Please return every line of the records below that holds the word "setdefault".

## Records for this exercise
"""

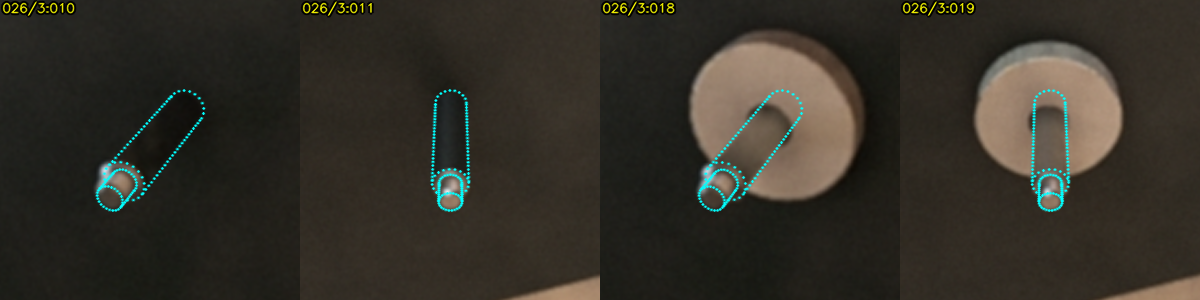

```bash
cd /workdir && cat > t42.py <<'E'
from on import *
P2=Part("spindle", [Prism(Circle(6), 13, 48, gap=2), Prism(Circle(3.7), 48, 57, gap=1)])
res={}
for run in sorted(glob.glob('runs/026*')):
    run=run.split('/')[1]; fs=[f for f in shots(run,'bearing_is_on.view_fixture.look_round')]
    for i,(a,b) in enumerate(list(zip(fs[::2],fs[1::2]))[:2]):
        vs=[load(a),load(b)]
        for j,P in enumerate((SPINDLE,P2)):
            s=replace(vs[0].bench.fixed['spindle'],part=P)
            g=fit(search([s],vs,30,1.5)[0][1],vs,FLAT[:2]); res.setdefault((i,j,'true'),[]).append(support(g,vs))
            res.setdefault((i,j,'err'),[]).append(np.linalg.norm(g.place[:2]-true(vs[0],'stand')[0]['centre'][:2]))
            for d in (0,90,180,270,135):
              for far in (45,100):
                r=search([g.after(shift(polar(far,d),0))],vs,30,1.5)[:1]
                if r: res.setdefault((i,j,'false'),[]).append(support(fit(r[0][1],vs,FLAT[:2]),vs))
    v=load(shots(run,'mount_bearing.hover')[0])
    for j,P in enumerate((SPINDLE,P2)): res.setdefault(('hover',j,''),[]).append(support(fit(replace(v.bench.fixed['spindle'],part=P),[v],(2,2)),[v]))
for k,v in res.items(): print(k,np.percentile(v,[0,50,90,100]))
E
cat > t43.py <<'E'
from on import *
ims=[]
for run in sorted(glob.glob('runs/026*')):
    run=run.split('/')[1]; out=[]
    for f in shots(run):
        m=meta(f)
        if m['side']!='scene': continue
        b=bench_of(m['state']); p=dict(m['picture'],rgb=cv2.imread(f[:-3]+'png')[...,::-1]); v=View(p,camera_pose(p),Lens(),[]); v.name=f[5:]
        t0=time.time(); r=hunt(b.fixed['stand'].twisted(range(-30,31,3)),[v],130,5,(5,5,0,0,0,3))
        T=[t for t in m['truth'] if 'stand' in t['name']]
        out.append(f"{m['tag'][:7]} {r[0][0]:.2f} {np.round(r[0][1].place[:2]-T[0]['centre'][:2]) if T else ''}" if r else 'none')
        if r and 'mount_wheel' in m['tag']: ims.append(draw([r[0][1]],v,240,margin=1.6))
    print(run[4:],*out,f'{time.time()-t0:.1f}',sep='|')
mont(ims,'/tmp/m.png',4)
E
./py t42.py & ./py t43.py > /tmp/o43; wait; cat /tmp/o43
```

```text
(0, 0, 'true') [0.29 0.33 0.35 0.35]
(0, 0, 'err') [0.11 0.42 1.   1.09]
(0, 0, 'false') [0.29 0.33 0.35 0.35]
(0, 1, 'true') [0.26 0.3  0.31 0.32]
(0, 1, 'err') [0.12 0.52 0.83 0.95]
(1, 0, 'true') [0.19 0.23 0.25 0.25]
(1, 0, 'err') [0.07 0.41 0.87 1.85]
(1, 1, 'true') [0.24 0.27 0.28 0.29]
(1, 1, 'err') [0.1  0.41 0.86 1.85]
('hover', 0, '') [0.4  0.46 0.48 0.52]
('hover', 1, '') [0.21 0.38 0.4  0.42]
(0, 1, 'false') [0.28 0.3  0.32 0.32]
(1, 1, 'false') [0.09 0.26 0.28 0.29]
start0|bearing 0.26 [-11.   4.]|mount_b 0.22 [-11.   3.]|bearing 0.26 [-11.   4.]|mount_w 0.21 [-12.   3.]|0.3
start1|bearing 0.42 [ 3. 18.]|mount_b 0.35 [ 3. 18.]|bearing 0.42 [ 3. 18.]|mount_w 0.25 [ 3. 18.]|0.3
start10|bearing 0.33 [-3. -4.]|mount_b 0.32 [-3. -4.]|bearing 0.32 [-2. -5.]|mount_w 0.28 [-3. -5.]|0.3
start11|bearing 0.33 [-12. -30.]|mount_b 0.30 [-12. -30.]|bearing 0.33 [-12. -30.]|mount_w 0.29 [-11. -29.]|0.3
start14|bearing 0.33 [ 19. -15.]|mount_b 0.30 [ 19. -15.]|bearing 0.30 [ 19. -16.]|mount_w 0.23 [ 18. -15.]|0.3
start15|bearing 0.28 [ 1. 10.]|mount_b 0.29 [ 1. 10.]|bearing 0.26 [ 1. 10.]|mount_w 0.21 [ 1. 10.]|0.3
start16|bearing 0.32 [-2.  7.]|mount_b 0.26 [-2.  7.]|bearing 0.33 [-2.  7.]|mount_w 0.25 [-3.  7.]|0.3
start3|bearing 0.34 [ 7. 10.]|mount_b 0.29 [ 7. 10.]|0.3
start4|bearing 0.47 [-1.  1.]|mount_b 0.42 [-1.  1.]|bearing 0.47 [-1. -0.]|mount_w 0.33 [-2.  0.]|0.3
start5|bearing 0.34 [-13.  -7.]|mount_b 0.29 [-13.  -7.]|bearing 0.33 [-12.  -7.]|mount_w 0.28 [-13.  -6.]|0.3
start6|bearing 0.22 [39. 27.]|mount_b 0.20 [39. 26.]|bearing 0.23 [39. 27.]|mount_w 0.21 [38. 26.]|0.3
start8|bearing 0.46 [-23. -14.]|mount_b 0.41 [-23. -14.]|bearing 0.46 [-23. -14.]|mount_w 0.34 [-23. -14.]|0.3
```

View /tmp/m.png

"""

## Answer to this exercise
            g=fit(search([s],vs,30,1.5)[0][1],vs,FLAT[:2]); res.setdefault((i,j,'true'),[]).append(support(g,vs))
            res.setdefault((i,j,'err'),[]).append(np.linalg.norm(g.place[:2]-true(vs[0],'stand')[0]['centre'][:2]))
                if r: res.setdefault((i,j,'false'),[]).append(support(fit(r[0][1],vs,FLAT[:2]),vs))
    for j,P in enumerate((SPINDLE,P2)): res.setdefault(('hover',j,''),[]).append(support(fit(replace(v.bench.fixed['spindle'],part=P),[v],(2,2)),[v]))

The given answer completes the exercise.